The latter have been farmed organically from the outset, and the vineyards are currently being
converted over with the first certified vintage next year. Owned by German ship-owner Horst Zeppenfeld and
the original family property holder, who went into partnership 25 years
ago. It's located
between the towns of Beja and Mértola in the Baixo (lower)

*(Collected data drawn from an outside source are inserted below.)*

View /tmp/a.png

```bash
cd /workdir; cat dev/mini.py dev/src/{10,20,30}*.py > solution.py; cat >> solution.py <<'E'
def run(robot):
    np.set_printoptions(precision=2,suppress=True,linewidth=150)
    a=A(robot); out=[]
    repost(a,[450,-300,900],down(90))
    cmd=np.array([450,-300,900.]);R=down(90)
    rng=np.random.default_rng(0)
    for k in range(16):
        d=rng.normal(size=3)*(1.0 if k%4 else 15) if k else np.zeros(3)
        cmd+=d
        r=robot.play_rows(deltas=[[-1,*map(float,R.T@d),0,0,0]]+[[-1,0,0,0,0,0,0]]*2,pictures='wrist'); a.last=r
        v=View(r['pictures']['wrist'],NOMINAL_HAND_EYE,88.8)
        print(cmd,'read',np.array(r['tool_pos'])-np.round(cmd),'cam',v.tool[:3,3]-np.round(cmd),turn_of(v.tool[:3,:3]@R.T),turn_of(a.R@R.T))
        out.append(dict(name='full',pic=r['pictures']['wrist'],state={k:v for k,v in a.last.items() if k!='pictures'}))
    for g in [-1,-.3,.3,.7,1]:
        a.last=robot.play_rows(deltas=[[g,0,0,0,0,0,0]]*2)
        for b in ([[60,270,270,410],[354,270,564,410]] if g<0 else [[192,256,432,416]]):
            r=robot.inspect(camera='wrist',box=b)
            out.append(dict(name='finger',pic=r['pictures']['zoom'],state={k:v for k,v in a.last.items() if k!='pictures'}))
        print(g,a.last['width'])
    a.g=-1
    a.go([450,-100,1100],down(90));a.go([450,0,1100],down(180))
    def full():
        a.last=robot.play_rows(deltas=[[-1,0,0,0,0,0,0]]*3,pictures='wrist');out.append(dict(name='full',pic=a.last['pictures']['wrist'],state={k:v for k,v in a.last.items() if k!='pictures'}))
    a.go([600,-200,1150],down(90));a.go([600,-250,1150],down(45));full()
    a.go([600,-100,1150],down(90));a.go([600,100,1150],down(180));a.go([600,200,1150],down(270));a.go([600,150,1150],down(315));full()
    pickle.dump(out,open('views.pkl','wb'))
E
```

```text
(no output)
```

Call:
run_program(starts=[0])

Alentejo and is planted to Aragonez (they spell it like that on their
website, although you can also use an S it seems; either way, it's a
clone of Tempranillo or Tinta Roriz),
Syrah (very promising by the looks of it),
Alicante Bouschet and Touriga Nacional. I tasted these wines in May 2010
at the London Wine Fair:
2006 Tinto (Syrah, Aragonês)
- lovely minty "garrigue" aromas with
sweet lavender vs dark cherry too; savoury vs dried fruit palate with a
touch of underlining tannin, attractive now actually.
87
2005 Reserva (Syrah, Aragonês) - herbal and coconut spicy notes vs quite rich black
cherry/berry; firmer more solid mouth-feel with peppery edges, fairly
powerful with lightly grainy texture then more savoury finish.
88+
2007 Reserva - lush fruit vs grippy texture and a touch of grainy
oak; tight and firm finish vs concentrated and ripe, attractive
lingering liquorice and pepper flavours. Needs 2-3 more years yet.
90+
2007 Syrah - meaty and dark fruity profile, lovely wild
Rhone/Barossa style with solid palate vs lush dark fruit; fine tight
length too with tasty rich flavours on a firm backdrop.
92+
2006 Syrah Reserva - maturing fruit vs grainy grippy mouth-feel,
more subtle concentration and richness even if less "impressive";
followed by firm taut and less up-front finish.
90+
2009 Vinho Verde - very lively gooseberry and other crisp green
fruits, nice and refreshing finish. 80-85
2009 Vinho Branco Tejo (Vidal,
Arinto, Chardonnay)
- floral "chalky" and lees-y notes on the nose; turns more exotic with
banana flavours vs very crisp and mineral bite, different too.
85-87
2009 rosé (Touriga Nacional/Cabernet
Sauvignon) - nice creamy vs crunchy red fruits with crisp clean
finish. 80-83
www.herdadedoslagos.com
Terras d'Alter
Another exciting winery in the Alentejo region, Terras d'Alter is a
joint venture between Sociedade Agrícola das Antas, Sociedade Agrícola do
Monte Barrão (based in the Portalegre zone of the Alto or upper Alentejo) and
"Pink Living," a
company belonging to Australian winemaker Peter Bright,
who's lived in Portugal for nearly 30 years. They've opted to make a nice
range of different style varietals and "premium" (that not usually very
helpful word adored by wine marketeers) blends based on Iberian and
French grapes. I first met Peter on a trip to Portugal back in the late
90s I think, and bumped into his stand at the 2010 London Wine Fair.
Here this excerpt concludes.